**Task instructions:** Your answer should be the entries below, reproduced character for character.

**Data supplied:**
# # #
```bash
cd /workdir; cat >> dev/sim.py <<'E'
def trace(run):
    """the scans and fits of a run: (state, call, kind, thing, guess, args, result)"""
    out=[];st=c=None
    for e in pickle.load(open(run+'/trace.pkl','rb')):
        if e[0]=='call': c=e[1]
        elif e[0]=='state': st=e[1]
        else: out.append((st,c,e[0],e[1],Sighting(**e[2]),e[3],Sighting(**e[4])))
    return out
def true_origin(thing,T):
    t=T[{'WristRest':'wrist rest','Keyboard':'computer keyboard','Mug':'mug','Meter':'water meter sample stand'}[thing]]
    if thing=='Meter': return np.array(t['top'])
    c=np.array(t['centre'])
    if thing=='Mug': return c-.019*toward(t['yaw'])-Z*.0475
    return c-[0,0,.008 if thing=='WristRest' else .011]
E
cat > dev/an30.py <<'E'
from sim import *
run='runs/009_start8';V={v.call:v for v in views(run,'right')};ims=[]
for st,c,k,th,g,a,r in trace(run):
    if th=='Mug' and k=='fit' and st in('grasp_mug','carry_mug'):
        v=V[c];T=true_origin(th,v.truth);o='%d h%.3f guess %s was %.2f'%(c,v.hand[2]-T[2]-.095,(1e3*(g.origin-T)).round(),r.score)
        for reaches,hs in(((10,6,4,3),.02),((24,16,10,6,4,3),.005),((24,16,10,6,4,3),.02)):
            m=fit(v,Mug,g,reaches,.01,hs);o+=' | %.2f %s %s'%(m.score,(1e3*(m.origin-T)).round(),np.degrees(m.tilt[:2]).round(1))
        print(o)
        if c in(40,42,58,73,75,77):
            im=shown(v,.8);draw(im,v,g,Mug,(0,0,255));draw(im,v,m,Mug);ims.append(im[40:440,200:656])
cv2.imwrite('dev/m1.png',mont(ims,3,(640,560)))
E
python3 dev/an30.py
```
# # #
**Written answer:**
```bash
cd /workdir; cat >> dev/sim.py <<'E'
def trace(run):
    """the scans and fits of a run: (state, call, kind, thing, guess, args, result)"""
    out=[];st=c=None
    for e in pickle.load(open(run+'/trace.pkl','rb')):
        if e[0]=='call': c=e[1]
        elif e[0]=='state': st=e[1]
        else: out.append((st,c,e[0],e[1],Sighting(**e[2]),e[3],Sighting(**e[4])))
    return out
def true_origin(thing,T):
    t=T[{'WristRest':'wrist rest','Keyboard':'computer keyboard','Mug':'mug','Meter':'water meter sample stand'}[thing]]
    if thing=='Meter': return np.array(t['top'])
    c=np.array(t['centre'])
    if thing=='Mug': return c-.019*toward(t['yaw'])-Z*.0475
    return c-[0,0,.008 if thing=='WristRest' else .011]
E
cat > dev/an30.py <<'E'
from sim import *
run='runs/009_start8';V={v.call:v for v in views(run,'right')};ims=[]
for st,c,k,th,g,a,r in trace(run):
    if th=='Mug' and k=='fit' and st in('grasp_mug','carry_mug'):
        v=V[c];T=true_origin(th,v.truth);o='%d h%.3f guess %s was %.2f'%(c,v.hand[2]-T[2]-.095,(1e3*(g.origin-T)).round(),r.score)
        for reaches,hs in(((10,6,4,3),.02),((24,16,10,6,4,3),.005),((24,16,10,6,4,3),.02)):
            m=fit(v,Mug,g,reaches,.01,hs);o+=' | %.2f %s %s'%(m.score,(1e3*(m.origin-T)).round(),np.degrees(m.tilt[:2]).round(1))
        print(o)
        if c in(40,42,58,73,75,77):
            im=shown(v,.8);draw(im,v,g,Mug,(0,0,255));draw(im,v,m,Mug);ims.append(im[40:440,200:656])
cv2.imwrite('dev/m1.png',mont(ims,3,(640,560)))
E
python3 dev/an30.py
```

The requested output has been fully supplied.